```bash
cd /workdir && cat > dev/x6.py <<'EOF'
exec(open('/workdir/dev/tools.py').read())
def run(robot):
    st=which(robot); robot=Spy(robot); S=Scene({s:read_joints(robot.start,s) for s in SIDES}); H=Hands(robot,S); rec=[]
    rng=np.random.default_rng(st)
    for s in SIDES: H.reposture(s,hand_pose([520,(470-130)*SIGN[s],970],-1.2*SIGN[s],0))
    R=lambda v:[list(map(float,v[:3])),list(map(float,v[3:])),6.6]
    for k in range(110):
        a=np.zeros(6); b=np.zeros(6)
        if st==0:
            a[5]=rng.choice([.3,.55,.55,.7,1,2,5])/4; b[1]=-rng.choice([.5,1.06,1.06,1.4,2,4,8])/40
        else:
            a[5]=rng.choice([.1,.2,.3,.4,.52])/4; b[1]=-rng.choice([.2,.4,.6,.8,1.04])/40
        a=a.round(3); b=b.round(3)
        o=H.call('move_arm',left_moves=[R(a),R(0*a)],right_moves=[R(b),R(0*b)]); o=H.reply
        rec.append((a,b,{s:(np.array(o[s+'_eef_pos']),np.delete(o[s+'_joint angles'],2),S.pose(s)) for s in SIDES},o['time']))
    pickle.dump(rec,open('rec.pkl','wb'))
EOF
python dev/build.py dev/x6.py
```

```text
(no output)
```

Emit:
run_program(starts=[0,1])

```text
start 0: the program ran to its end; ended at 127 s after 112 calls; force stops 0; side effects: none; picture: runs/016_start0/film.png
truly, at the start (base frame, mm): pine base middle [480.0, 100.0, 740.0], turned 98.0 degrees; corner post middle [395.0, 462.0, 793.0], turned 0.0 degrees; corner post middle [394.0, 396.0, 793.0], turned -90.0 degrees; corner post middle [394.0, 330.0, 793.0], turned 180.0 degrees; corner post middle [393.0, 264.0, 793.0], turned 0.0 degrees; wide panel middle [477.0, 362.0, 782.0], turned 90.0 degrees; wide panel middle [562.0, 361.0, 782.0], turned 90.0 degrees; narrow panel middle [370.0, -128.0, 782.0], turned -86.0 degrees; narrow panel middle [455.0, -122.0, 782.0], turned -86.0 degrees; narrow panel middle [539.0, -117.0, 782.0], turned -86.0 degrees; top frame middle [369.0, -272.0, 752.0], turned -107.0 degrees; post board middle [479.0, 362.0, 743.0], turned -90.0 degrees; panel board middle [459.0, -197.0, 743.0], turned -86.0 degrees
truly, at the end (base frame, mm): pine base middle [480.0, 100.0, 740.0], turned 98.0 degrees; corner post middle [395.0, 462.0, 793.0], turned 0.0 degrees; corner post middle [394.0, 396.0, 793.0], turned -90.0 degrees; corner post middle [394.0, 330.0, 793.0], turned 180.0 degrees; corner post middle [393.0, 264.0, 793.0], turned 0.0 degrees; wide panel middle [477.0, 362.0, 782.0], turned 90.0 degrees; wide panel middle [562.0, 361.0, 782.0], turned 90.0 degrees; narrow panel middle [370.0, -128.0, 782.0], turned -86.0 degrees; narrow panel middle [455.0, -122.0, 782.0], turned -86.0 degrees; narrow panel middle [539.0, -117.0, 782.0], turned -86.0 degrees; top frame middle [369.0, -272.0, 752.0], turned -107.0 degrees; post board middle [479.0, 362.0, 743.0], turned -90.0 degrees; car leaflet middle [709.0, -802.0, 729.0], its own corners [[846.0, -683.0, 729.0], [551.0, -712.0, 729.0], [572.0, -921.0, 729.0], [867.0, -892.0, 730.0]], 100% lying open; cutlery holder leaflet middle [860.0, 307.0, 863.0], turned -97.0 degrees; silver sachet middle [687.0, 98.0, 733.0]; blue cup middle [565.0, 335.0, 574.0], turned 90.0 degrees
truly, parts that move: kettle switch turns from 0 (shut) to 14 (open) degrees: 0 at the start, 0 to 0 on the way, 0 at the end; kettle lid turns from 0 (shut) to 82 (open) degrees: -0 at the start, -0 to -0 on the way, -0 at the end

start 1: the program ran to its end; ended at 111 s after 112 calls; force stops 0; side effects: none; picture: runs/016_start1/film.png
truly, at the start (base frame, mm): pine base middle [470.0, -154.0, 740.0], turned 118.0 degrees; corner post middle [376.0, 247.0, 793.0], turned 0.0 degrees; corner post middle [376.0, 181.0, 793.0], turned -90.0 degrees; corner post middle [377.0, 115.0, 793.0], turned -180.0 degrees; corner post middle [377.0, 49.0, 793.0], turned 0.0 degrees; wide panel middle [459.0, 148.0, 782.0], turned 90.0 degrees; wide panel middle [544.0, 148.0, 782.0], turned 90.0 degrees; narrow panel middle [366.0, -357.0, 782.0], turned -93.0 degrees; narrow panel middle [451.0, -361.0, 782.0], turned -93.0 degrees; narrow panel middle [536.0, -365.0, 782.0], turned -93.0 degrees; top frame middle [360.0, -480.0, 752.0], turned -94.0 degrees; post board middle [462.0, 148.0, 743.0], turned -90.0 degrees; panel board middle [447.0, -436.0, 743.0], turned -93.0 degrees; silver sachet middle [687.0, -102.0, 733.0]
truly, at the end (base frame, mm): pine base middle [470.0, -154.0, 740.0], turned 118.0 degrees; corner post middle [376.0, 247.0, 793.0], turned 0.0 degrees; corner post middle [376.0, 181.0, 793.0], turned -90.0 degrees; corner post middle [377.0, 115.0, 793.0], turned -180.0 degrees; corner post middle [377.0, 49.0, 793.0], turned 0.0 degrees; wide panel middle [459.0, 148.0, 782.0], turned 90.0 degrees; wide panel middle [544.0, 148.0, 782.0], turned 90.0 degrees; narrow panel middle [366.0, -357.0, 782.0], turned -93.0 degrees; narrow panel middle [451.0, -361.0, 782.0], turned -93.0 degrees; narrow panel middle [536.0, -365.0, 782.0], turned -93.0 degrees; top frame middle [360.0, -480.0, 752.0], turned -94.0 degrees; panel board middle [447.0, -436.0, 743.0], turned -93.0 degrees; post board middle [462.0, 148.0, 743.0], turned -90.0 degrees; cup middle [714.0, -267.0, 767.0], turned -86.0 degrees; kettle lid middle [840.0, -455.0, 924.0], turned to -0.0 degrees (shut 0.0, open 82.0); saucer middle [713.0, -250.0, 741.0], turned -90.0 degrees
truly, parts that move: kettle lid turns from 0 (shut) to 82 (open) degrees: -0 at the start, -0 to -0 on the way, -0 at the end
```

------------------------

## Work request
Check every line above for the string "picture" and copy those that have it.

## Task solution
start 0: the program ran to its end; ended at 127 s after 112 calls; force stops 0; side effects: none; picture: runs/016_start0/film.png
start 1: the program ran to its end; ended at 111 s after 112 calls; force stops 0; side effects: none; picture: runs/016_start1/film.png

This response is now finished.